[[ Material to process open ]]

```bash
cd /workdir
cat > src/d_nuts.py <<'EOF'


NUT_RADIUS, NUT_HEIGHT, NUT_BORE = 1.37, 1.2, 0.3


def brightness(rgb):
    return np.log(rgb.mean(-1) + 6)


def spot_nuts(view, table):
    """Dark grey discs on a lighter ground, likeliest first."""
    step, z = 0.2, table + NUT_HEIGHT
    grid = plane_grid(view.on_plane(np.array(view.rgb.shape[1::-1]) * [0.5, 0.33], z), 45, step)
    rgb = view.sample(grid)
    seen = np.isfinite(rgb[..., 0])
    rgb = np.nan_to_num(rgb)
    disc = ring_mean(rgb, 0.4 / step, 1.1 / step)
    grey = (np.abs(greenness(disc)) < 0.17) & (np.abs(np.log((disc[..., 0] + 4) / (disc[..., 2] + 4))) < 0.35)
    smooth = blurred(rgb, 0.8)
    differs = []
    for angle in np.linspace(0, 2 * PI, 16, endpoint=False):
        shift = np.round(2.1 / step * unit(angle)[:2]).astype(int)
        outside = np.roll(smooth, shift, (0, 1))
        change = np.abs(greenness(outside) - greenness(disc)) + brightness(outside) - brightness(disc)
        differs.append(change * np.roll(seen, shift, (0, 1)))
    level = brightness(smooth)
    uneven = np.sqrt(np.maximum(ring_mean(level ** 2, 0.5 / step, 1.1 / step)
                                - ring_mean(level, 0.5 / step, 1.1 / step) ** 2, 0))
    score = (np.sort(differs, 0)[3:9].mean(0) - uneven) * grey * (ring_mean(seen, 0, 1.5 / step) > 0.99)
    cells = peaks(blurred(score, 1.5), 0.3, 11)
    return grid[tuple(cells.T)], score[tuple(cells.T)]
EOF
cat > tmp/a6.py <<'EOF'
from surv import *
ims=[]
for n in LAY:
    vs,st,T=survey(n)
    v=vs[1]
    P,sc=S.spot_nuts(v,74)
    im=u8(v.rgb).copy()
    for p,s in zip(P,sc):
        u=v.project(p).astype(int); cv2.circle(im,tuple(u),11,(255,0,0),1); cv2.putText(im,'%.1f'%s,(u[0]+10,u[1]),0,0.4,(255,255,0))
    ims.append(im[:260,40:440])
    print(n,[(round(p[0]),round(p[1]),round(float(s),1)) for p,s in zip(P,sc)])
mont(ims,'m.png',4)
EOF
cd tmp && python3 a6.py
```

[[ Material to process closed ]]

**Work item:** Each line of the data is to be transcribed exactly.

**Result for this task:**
```bash
cd /workdir
cat > src/d_nuts.py <<'EOF'


NUT_RADIUS, NUT_HEIGHT, NUT_BORE = 1.37, 1.2, 0.3


def brightness(rgb):
    return np.log(rgb.mean(-1) + 6)


def spot_nuts(view, table):
    """Dark grey discs on a lighter ground, likeliest first."""
    step, z = 0.2, table + NUT_HEIGHT
    grid = plane_grid(view.on_plane(np.array(view.rgb.shape[1::-1]) * [0.5, 0.33], z), 45, step)
    rgb = view.sample(grid)
    seen = np.isfinite(rgb[..., 0])
    rgb = np.nan_to_num(rgb)
    disc = ring_mean(rgb, 0.4 / step, 1.1 / step)
    grey = (np.abs(greenness(disc)) < 0.17) & (np.abs(np.log((disc[..., 0] + 4) / (disc[..., 2] + 4))) < 0.35)
    smooth = blurred(rgb, 0.8)
    differs = []
    for angle in np.linspace(0, 2 * PI, 16, endpoint=False):
        shift = np.round(2.1 / step * unit(angle)[:2]).astype(int)
        outside = np.roll(smooth, shift, (0, 1))
        change = np.abs(greenness(outside) - greenness(disc)) + brightness(outside) - brightness(disc)
        differs.append(change * np.roll(seen, shift, (0, 1)))
    level = brightness(smooth)
    uneven = np.sqrt(np.maximum(ring_mean(level ** 2, 0.5 / step, 1.1 / step)
                                - ring_mean(level, 0.5 / step, 1.1 / step) ** 2, 0))
    score = (np.sort(differs, 0)[3:9].mean(0) - uneven) * grey * (ring_mean(seen, 0, 1.5 / step) > 0.99)
    cells = peaks(blurred(score, 1.5), 0.3, 11)
    return grid[tuple(cells.T)], score[tuple(cells.T)]
EOF
cat > tmp/a6.py <<'EOF'
from surv import *
ims=[]
for n in LAY:
    vs,st,T=survey(n)
    v=vs[1]
    P,sc=S.spot_nuts(v,74)
    im=u8(v.rgb).copy()
    for p,s in zip(P,sc):
        u=v.project(p).astype(int); cv2.circle(im,tuple(u),11,(255,0,0),1); cv2.putText(im,'%.1f'%s,(u[0]+10,u[1]),0,0.4,(255,255,0))
    ims.append(im[:260,40:440])
    print(n,[(round(p[0]),round(p[1]),round(float(s),1)) for p,s in zip(P,sc)])
mont(ims,'m.png',4)
EOF
cd tmp && python3 a6.py
```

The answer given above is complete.